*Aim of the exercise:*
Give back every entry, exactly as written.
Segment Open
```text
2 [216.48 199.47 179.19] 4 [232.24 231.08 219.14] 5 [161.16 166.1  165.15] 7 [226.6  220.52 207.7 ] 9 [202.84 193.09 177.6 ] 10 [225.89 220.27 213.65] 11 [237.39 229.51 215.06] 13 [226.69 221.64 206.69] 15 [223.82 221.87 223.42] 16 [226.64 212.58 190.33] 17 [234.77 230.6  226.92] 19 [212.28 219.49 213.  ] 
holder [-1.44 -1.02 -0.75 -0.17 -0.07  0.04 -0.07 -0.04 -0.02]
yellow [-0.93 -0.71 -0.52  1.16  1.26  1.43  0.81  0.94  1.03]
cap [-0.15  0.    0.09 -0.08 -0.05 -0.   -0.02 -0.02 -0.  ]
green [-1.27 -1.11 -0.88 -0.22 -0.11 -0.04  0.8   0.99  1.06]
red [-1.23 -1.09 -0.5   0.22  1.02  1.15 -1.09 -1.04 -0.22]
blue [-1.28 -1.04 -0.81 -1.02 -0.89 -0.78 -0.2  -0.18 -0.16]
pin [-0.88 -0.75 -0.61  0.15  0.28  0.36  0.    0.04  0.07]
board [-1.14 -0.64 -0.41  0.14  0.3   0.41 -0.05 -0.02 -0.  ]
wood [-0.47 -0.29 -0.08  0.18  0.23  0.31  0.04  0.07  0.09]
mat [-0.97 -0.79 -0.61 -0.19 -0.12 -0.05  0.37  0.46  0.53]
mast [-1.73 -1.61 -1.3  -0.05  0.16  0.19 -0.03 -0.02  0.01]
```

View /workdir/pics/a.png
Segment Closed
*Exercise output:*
```text
2 [216.48 199.47 179.19] 4 [232.24 231.08 219.14] 5 [161.16 166.1  165.15] 7 [226.6  220.52 207.7 ] 9 [202.84 193.09 177.6 ] 10 [225.89 220.27 213.65] 11 [237.39 229.51 215.06] 13 [226.69 221.64 206.69] 15 [223.82 221.87 223.42] 16 [226.64 212.58 190.33] 17 [234.77 230.6  226.92] 19 [212.28 219.49 213.  ] 
holder [-1.44 -1.02 -0.75 -0.17 -0.07  0.04 -0.07 -0.04 -0.02]
yellow [-0.93 -0.71 -0.52  1.16  1.26  1.43  0.81  0.94  1.03]
cap [-0.15  0.    0.09 -0.08 -0.05 -0.   -0.02 -0.02 -0.  ]
green [-1.27 -1.11 -0.88 -0.22 -0.11 -0.04  0.8   0.99  1.06]
red [-1.23 -1.09 -0.5   0.22  1.02  1.15 -1.09 -1.04 -0.22]
blue [-1.28 -1.04 -0.81 -1.02 -0.89 -0.78 -0.2  -0.18 -0.16]
pin [-0.88 -0.75 -0.61  0.15  0.28  0.36  0.    0.04  0.07]
board [-1.14 -0.64 -0.41  0.14  0.3   0.41 -0.05 -0.02 -0.  ]
wood [-0.47 -0.29 -0.08  0.18  0.23  0.31  0.04  0.07  0.09]
mat [-0.97 -0.79 -0.61 -0.19 -0.12 -0.05  0.37  0.46  0.53]
mast [-1.73 -1.61 -1.3  -0.05  0.16  0.19 -0.03 -0.02  0.01]
```

View /workdir/pics/a.png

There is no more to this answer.